Early promoters of the festival intended for the event to recognize the natural environment of the Valley and the historic background of the apple growing industry, as well as to provide an opportunity to foster and develop local cultural talent. As a result of change and diversification of the region's growing economy, the festival now showcases a variety of local businesses, while continuing to promote local cultural talent and highlight the area's natural environment.

Preparation involves 300 volunteers who plan and participate over a time frame of several months.

==Events==
Popular events include the Grand Street Parade, Children's Parade, and the Apple Blossom Concert.
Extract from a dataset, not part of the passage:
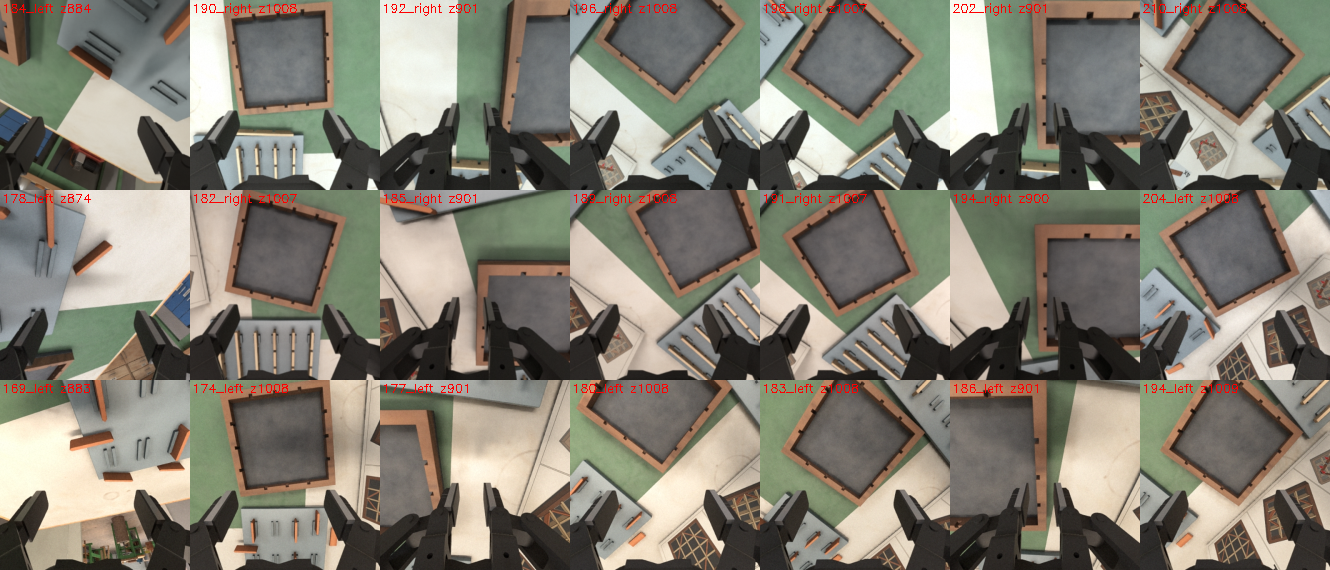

The festival also showcases social events, such as dances, barbecues, and old-style home-cooked dinners at church and community halls.

The Apple Blossom Grand Street Parade is one of the largest parades in Canada, drawing close to 100,000 people along the route, which runs from New Minas to Kentville and includes marching bands and various floats sponsored by community groups, local businesses and organizations. There are also floats for candidates in the annual Leadership Competition. The Festival includes a large Children's Parade, taking place on Saturday morning before the Grand Street Parade.

In the early 1990s, at Michelin's request, the Thursday night fireworks show, which had always began the weekend-long Apple Blossom Festival, was moved to Saturday night. Since then it has alternated between Friday and Saturday night. In recent years, the fireworks have been held exclusively on Friday night, immediately following the anniversary celebrations of a local radio station.